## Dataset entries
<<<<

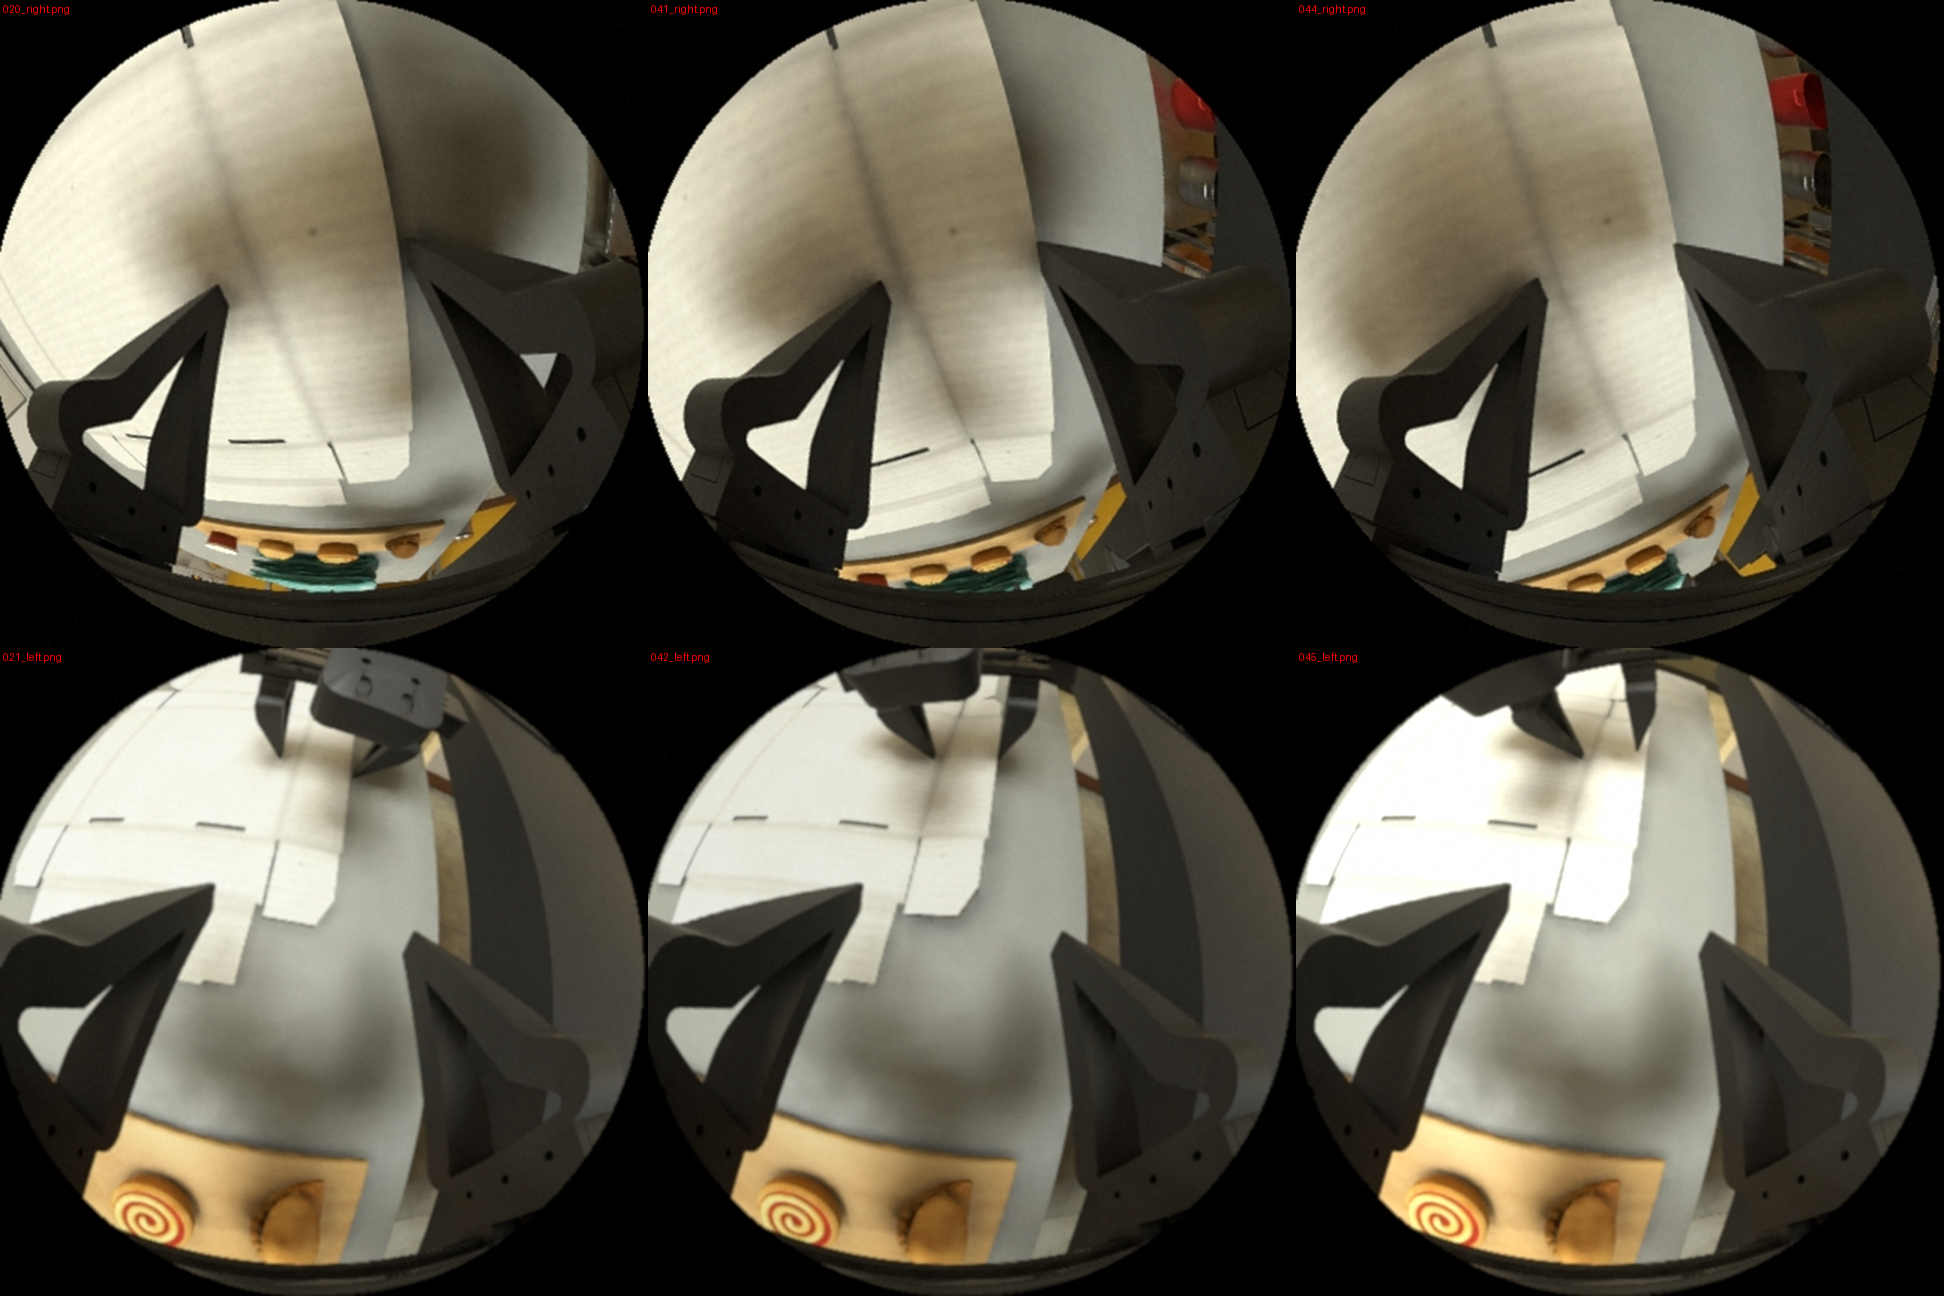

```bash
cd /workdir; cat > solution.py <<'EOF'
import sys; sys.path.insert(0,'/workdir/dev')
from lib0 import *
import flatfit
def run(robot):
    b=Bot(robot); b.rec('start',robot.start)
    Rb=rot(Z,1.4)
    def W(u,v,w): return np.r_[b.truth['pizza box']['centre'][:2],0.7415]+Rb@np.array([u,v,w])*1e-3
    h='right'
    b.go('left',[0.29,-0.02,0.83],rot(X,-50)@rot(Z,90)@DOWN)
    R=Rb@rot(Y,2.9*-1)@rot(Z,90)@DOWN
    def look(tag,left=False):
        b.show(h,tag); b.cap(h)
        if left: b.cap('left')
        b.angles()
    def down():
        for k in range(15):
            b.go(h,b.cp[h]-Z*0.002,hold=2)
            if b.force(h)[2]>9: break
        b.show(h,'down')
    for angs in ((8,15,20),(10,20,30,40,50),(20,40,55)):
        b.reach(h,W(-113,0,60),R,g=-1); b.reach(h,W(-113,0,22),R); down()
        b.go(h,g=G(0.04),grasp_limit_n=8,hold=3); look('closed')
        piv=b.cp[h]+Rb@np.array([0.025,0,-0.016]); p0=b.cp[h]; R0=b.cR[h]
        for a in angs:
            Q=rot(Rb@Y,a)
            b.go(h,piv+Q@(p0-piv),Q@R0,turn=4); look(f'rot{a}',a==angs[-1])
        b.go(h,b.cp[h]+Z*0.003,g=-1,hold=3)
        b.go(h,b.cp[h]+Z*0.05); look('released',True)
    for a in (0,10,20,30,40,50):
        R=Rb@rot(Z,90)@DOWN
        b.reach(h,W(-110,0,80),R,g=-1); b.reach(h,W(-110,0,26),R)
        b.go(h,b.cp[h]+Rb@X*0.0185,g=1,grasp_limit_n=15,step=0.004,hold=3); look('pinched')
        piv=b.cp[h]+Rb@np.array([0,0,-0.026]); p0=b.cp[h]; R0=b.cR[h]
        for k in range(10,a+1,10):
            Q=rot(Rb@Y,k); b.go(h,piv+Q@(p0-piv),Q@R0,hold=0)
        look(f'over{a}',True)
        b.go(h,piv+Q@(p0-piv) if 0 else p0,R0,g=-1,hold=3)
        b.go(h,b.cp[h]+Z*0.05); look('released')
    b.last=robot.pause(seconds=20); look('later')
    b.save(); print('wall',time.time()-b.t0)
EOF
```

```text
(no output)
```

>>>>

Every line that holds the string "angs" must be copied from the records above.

    for angs in ((8,15,20),(10,20,30,40,50),(20,40,55)):
        for a in angs:
            b.go(h,piv+Q@(p0-piv),Q@R0,turn=4); look(f'rot{a}',a==angs[-1])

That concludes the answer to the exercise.